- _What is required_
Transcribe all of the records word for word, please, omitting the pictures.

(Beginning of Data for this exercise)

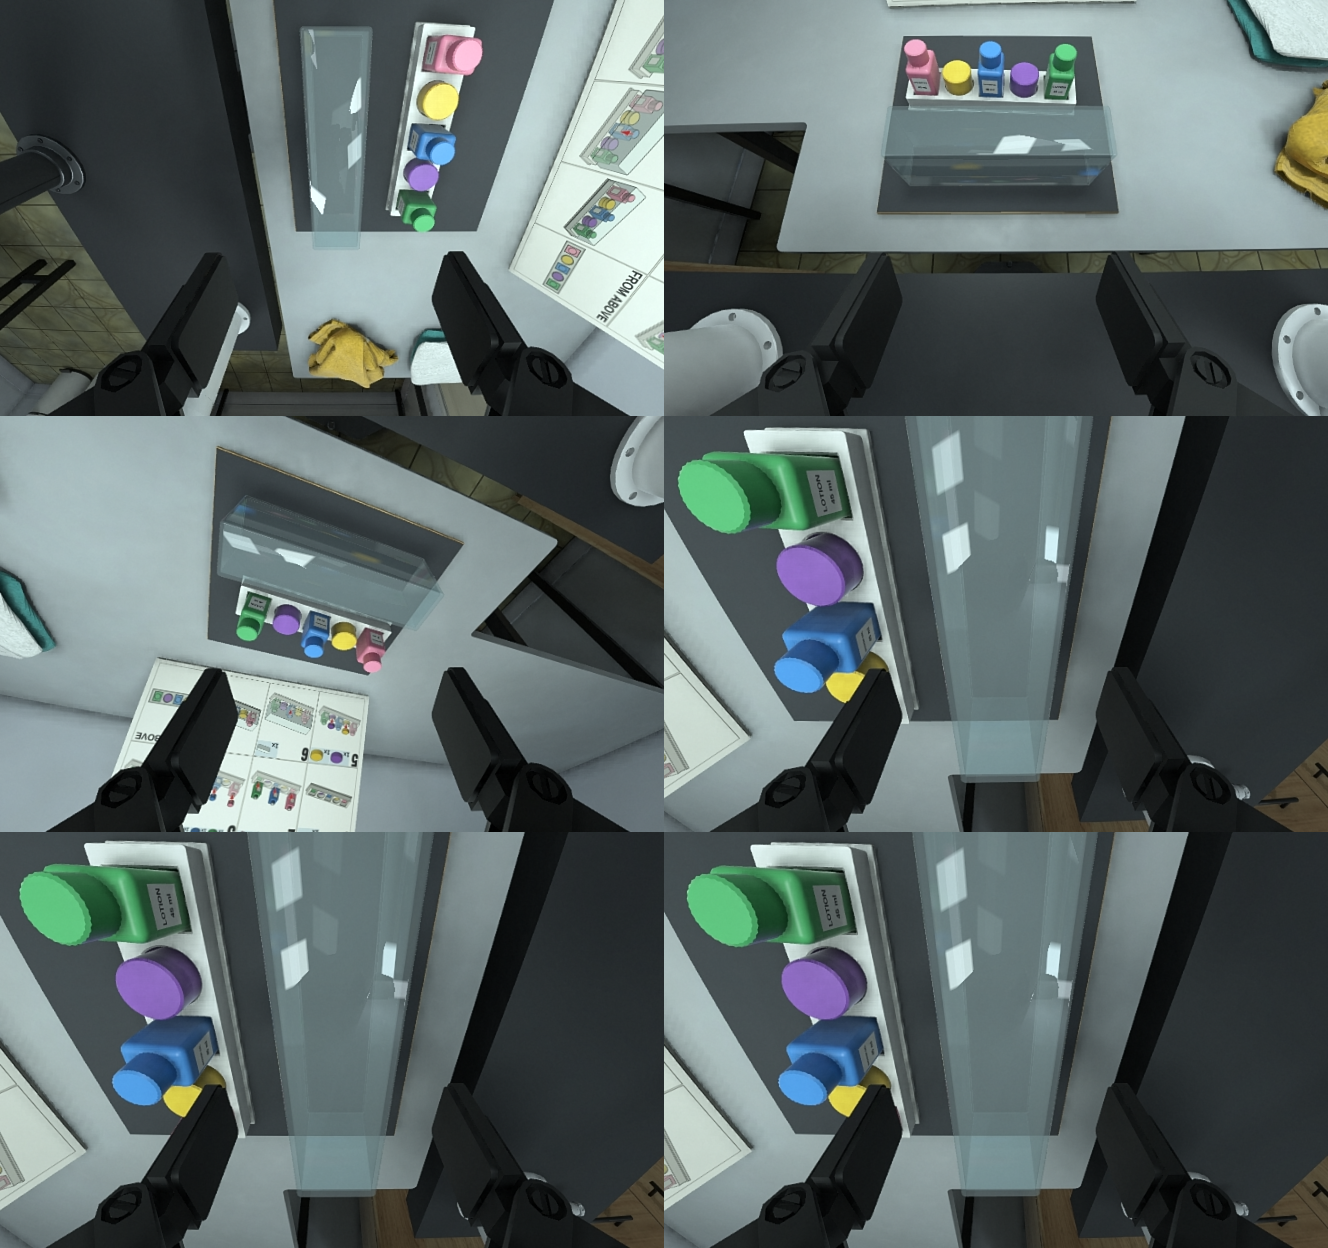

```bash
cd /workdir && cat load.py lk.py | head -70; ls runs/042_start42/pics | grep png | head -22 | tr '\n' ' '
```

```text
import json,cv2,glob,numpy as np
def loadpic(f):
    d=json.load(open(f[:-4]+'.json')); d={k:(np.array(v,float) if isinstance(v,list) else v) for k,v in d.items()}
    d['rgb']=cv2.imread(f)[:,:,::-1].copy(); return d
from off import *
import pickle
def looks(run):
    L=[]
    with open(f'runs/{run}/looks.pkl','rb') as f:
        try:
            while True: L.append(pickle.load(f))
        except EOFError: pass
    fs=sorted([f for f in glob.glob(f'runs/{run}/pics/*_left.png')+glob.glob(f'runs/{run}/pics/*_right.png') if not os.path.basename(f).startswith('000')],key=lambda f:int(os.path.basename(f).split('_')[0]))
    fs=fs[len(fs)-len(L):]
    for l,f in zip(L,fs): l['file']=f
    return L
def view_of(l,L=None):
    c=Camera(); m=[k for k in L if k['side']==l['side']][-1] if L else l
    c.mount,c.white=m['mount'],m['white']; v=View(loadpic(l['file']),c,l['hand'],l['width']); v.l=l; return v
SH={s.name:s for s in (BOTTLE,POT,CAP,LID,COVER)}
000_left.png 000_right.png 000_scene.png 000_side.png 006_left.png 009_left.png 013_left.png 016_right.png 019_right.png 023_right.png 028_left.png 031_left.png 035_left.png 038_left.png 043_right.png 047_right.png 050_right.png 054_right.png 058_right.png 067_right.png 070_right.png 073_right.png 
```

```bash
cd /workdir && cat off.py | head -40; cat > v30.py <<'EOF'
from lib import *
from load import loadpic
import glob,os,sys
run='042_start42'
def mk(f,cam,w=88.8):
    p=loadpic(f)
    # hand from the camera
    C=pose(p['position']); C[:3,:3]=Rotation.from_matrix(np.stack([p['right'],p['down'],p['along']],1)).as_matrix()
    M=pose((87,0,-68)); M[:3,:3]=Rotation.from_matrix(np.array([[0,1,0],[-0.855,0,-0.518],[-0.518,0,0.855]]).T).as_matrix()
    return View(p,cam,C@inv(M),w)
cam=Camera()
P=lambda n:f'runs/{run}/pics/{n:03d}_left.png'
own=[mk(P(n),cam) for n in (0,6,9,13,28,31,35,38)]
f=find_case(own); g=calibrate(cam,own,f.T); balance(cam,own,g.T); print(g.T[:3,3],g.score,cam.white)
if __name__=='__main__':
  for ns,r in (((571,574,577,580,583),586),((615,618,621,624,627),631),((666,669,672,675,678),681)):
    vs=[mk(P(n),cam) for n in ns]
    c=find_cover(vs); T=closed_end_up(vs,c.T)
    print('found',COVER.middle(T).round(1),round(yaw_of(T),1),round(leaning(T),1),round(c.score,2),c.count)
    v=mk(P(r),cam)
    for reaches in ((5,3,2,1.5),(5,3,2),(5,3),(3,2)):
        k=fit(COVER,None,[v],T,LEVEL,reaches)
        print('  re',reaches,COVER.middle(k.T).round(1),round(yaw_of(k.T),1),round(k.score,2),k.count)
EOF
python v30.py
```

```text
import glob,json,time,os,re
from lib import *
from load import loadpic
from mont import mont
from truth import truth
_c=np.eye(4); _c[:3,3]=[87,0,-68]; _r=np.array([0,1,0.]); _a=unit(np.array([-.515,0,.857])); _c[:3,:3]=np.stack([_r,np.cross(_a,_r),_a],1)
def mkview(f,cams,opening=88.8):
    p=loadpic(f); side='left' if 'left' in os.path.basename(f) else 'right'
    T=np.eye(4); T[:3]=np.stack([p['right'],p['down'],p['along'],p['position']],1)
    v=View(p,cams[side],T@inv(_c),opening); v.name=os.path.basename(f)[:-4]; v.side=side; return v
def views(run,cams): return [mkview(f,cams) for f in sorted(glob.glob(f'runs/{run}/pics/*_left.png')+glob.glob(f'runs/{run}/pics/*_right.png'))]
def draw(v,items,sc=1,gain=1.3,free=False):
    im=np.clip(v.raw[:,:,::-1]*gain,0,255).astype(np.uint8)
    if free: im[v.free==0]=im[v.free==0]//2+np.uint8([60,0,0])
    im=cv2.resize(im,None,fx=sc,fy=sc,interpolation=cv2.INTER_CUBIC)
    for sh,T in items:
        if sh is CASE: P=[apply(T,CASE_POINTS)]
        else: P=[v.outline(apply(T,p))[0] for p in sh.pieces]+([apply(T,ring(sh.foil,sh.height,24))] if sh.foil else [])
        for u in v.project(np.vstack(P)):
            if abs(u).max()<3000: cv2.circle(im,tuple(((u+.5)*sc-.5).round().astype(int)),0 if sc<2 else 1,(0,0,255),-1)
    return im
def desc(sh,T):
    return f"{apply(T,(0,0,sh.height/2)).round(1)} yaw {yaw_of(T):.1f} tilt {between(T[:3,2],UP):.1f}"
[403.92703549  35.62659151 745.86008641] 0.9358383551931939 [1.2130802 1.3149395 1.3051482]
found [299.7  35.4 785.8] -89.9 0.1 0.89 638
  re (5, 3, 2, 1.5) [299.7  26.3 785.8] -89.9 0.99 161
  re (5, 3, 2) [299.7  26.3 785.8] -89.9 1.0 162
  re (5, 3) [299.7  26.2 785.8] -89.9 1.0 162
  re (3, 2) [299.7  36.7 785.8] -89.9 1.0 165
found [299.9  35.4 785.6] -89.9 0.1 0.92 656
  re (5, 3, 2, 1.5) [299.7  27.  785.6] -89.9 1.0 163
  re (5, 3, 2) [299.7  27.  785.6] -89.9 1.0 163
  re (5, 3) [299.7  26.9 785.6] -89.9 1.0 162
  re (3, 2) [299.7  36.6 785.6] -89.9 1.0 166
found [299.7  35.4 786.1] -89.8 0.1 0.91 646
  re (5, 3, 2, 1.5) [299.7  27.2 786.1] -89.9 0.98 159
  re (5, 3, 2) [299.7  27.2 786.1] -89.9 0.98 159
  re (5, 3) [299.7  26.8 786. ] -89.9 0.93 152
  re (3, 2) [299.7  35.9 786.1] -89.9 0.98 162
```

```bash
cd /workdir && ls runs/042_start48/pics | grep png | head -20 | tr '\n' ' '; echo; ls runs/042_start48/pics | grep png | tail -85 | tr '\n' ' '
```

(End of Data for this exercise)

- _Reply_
```bash
cd /workdir && cat load.py lk.py | head -70; ls runs/042_start42/pics | grep png | head -22 | tr '\n' ' '
```

```text
import json,cv2,glob,numpy as np
def loadpic(f):
    d=json.load(open(f[:-4]+'.json')); d={k:(np.array(v,float) if isinstance(v,list) else v) for k,v in d.items()}
    d['rgb']=cv2.imread(f)[:,:,::-1].copy(); return d
from off import *
import pickle
def looks(run):
    L=[]
    with open(f'runs/{run}/looks.pkl','rb') as f:
        try:
            while True: L.append(pickle.load(f))
        except EOFError: pass
    fs=sorted([f for f in glob.glob(f'runs/{run}/pics/*_left.png')+glob.glob(f'runs/{run}/pics/*_right.png') if not os.path.basename(f).startswith('000')],key=lambda f:int(os.path.basename(f).split('_')[0]))
    fs=fs[len(fs)-len(L):]
    for l,f in zip(L,fs): l['file']=f
    return L
def view_of(l,L=None):
    c=Camera(); m=[k for k in L if k['side']==l['side']][-1] if L else l
    c.mount,c.white=m['mount'],m['white']; v=View(loadpic(l['file']),c,l['hand'],l['width']); v.l=l; return v
SH={s.name:s for s in (BOTTLE,POT,CAP,LID,COVER)}
000_left.png 000_right.png 000_scene.png 000_side.png 006_left.png 009_left.png 013_left.png 016_right.png 019_right.png 023_right.png 028_left.png 031_left.png 035_left.png 038_left.png 043_right.png 047_right.png 050_right.png 054_right.png 058_right.png 067_right.png 070_right.png 073_right.png 
```

```bash
cd /workdir && cat off.py | head -40; cat > v30.py <<'EOF'
from lib import *
from load import loadpic
import glob,os,sys
run='042_start42'
def mk(f,cam,w=88.8):
    p=loadpic(f)
    # hand from the camera
    C=pose(p['position']); C[:3,:3]=Rotation.from_matrix(np.stack([p['right'],p['down'],p['along']],1)).as_matrix()
    M=pose((87,0,-68)); M[:3,:3]=Rotation.from_matrix(np.array([[0,1,0],[-0.855,0,-0.518],[-0.518,0,0.855]]).T).as_matrix()
    return View(p,cam,C@inv(M),w)
cam=Camera()
P=lambda n:f'runs/{run}/pics/{n:03d}_left.png'
own=[mk(P(n),cam) for n in (0,6,9,13,28,31,35,38)]
f=find_case(own); g=calibrate(cam,own,f.T); balance(cam,own,g.T); print(g.T[:3,3],g.score,cam.white)
if __name__=='__main__':
  for ns,r in (((571,574,577,580,583),586),((615,618,621,624,627),631),((666,669,672,675,678),681)):
    vs=[mk(P(n),cam) for n in ns]
    c=find_cover(vs); T=closed_end_up(vs,c.T)
    print('found',COVER.middle(T).round(1),round(yaw_of(T),1),round(leaning(T),1),round(c.score,2),c.count)
    v=mk(P(r),cam)
    for reaches in ((5,3,2,1.5),(5,3,2),(5,3),(3,2)):
        k=fit(COVER,None,[v],T,LEVEL,reaches)
        print('  re',reaches,COVER.middle(k.T).round(1),round(yaw_of(k.T),1),round(k.score,2),k.count)
EOF
python v30.py
```

```text
import glob,json,time,os,re
from lib import *
from load import loadpic
from mont import mont
from truth import truth
_c=np.eye(4); _c[:3,3]=[87,0,-68]; _r=np.array([0,1,0.]); _a=unit(np.array([-.515,0,.857])); _c[:3,:3]=np.stack([_r,np.cross(_a,_r),_a],1)
def mkview(f,cams,opening=88.8):
    p=loadpic(f); side='left' if 'left' in os.path.basename(f) else 'right'
    T=np.eye(4); T[:3]=np.stack([p['right'],p['down'],p['along'],p['position']],1)
    v=View(p,cams[side],T@inv(_c),opening); v.name=os.path.basename(f)[:-4]; v.side=side; return v
def views(run,cams): return [mkview(f,cams) for f in sorted(glob.glob(f'runs/{run}/pics/*_left.png')+glob.glob(f'runs/{run}/pics/*_right.png'))]
def draw(v,items,sc=1,gain=1.3,free=False):
    im=np.clip(v.raw[:,:,::-1]*gain,0,255).astype(np.uint8)
    if free: im[v.free==0]=im[v.free==0]//2+np.uint8([60,0,0])
    im=cv2.resize(im,None,fx=sc,fy=sc,interpolation=cv2.INTER_CUBIC)
    for sh,T in items:
        if sh is CASE: P=[apply(T,CASE_POINTS)]
        else: P=[v.outline(apply(T,p))[0] for p in sh.pieces]+([apply(T,ring(sh.foil,sh.height,24))] if sh.foil else [])
        for u in v.project(np.vstack(P)):
            if abs(u).max()<3000: cv2.circle(im,tuple(((u+.5)*sc-.5).round().astype(int)),0 if sc<2 else 1,(0,0,255),-1)
    return im
def desc(sh,T):
    return f"{apply(T,(0,0,sh.height/2)).round(1)} yaw {yaw_of(T):.1f} tilt {between(T[:3,2],UP):.1f}"
[403.92703549  35.62659151 745.86008641] 0.9358383551931939 [1.2130802 1.3149395 1.3051482]
found [299.7  35.4 785.8] -89.9 0.1 0.89 638
  re (5, 3, 2, 1.5) [299.7  26.3 785.8] -89.9 0.99 161
  re (5, 3, 2) [299.7  26.3 785.8] -89.9 1.0 162
  re (5, 3) [299.7  26.2 785.8] -89.9 1.0 162
  re (3, 2) [299.7  36.7 785.8] -89.9 1.0 165
found [299.9  35.4 785.6] -89.9 0.1 0.92 656
  re (5, 3, 2, 1.5) [299.7  27.  785.6] -89.9 1.0 163
  re (5, 3, 2) [299.7  27.  785.6] -89.9 1.0 163
  re (5, 3) [299.7  26.9 785.6] -89.9 1.0 162
  re (3, 2) [299.7  36.6 785.6] -89.9 1.0 166
found [299.7  35.4 786.1] -89.8 0.1 0.91 646
  re (5, 3, 2, 1.5) [299.7  27.2 786.1] -89.9 0.98 159
  re (5, 3, 2) [299.7  27.2 786.1] -89.9 0.98 159
  re (5, 3) [299.7  26.8 786. ] -89.9 0.93 152
  re (3, 2) [299.7  35.9 786.1] -89.9 0.98 162
```

```bash
cd /workdir && ls runs/042_start48/pics | grep png | head -20 | tr '\n' ' '; echo; ls runs/042_start48/pics | grep png | tail -85 | tr '\n' ' '
```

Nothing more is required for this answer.